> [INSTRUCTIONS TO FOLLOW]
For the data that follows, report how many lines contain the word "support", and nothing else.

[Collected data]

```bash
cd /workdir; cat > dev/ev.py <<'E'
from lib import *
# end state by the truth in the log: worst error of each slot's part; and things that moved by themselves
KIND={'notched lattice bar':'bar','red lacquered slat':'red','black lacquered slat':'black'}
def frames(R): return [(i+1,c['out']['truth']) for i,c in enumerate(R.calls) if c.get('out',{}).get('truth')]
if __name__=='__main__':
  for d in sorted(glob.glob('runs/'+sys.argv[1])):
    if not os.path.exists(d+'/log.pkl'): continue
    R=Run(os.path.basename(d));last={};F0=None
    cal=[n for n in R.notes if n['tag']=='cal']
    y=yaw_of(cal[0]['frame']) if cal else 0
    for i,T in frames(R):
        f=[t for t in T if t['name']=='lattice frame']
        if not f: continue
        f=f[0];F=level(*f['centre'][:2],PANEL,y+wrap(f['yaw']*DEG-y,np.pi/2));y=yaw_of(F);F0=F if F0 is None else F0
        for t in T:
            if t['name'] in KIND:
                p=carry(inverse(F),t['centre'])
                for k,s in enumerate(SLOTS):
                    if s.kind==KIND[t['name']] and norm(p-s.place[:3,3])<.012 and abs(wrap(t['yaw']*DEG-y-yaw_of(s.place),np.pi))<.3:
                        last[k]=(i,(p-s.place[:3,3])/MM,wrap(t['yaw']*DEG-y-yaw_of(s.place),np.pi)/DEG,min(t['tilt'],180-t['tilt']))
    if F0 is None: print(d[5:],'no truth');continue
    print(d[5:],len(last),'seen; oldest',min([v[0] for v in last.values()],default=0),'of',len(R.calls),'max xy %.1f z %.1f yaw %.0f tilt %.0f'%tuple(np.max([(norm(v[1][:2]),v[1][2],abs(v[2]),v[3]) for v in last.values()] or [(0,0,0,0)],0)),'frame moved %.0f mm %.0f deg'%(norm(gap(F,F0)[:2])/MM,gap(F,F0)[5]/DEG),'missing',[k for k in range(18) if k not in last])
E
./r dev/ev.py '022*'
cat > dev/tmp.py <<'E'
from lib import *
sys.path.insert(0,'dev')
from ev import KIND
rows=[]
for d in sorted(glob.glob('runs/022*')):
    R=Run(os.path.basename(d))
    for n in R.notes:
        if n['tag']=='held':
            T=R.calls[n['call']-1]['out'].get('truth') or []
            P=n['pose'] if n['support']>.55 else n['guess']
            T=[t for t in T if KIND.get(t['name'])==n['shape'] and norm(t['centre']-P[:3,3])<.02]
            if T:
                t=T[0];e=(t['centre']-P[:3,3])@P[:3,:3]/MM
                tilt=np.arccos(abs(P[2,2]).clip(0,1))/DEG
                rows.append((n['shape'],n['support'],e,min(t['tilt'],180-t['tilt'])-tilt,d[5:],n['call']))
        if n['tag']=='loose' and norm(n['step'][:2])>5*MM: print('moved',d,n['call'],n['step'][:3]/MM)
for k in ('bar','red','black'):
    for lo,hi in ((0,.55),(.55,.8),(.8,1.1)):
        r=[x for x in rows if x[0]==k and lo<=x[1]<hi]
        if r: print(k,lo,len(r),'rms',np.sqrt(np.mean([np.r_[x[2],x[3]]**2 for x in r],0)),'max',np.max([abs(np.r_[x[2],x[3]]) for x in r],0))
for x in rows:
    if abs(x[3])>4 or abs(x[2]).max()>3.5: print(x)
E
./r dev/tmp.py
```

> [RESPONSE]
2